甲斐さんが慌てたように私の襟をつかんで引きずる勢いでその場から遠ざかる。

「甲斐さん、焦り過ぎです!」

「つくしちゃん、君は分かっていない」

真剣な甲斐さんの瞳。

「冗談でもつくしちゃんと二人で結婚をするカップルのふりをしてウエディングコンサルタントで相談をしていたなんて知られたらやばい」

誰に知られたら困る?

玲子さん?

玲子さんなら大笑い間違いなし。

「それでなくても代表は未だに俺がつくしちゃんと一緒だといい顔しないんだから、嫌みの一つ二つじゃすまない気がする。
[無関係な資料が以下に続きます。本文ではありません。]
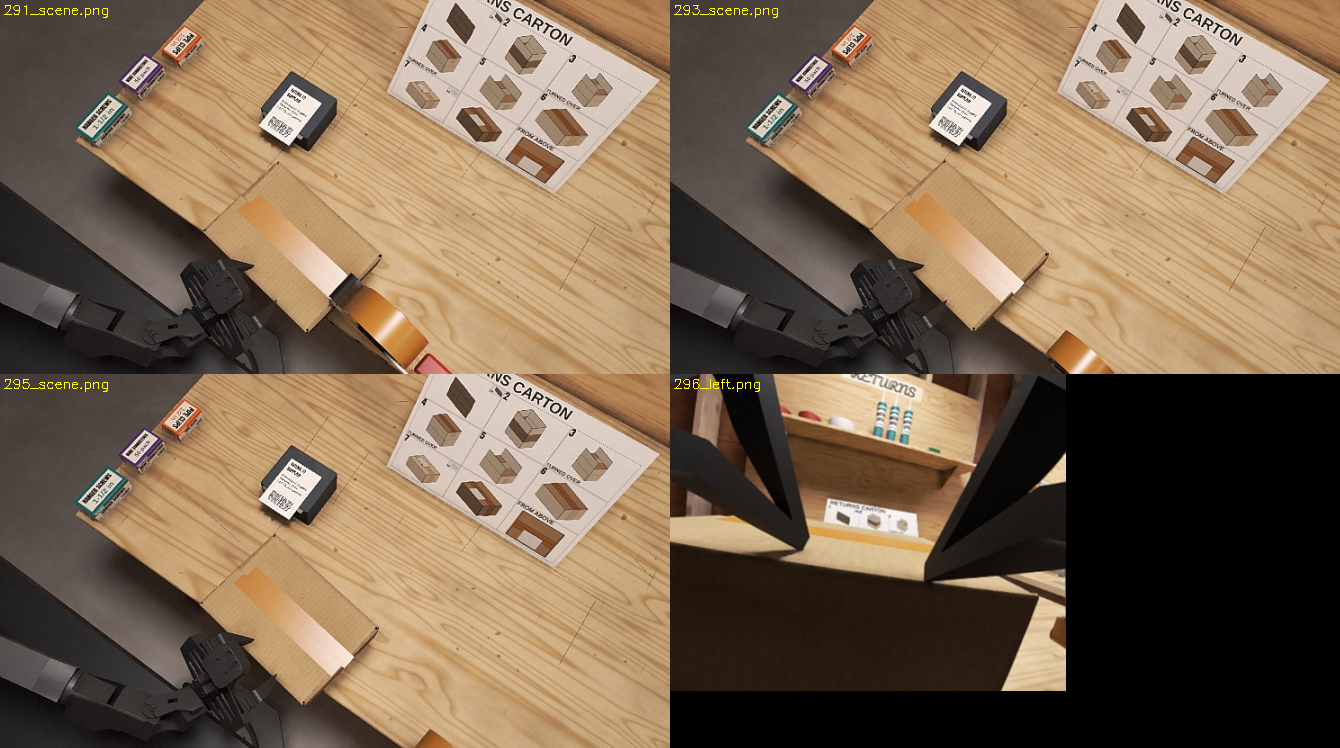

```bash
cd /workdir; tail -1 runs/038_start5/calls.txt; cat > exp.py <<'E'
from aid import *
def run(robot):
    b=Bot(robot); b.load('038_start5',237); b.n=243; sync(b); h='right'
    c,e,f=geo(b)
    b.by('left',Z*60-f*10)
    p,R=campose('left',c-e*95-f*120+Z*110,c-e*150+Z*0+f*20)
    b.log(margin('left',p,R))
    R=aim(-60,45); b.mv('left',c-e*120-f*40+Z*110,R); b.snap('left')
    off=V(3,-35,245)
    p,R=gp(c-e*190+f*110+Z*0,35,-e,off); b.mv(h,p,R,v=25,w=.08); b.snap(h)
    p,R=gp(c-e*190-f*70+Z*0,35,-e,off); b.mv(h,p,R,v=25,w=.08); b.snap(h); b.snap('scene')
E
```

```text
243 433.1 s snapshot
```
俺は破滅だ!!」

いや・・・

それはちょっと大げさだと思う。

甲斐さんも玲子さんと結婚してるんだし、寛大って言葉は司の辞書にはないかもしれないけど司の度量もそこまで狭くないと思う。

「アラスカに飛ばされる!!!」

アラスカにうちの法律事務所の支所はありません!

「いくらなんでも、そこまで嫉妬しませんてば」

頭を抱え込む甲斐さんを覗きこんだ。

「冗談半分、本気半分」

クスッと悪戯な視線が目の前に迫る。

「ずいぶん慣らされたから」

「甲斐さんッ!」

責め気味に発した私の声も笑ってしまってる。

「それよりここからどうするかだよね?」

甲斐さんが珍しく真面目な精悍な顔つきに変わった。

拍手コメント返礼

なおピン様

どうして?って疑問を持ってもらえたら私としてはヒュ~♪ですよ。

この結末はいかに!

つくしちゃんにも私たちの代わりに一杯想像してもらいましょう!

甲斐さんが一番ドキドキでしょうね。

司の嫉妬深さはつくしより身近なものがよりよく知ってるだろうしね。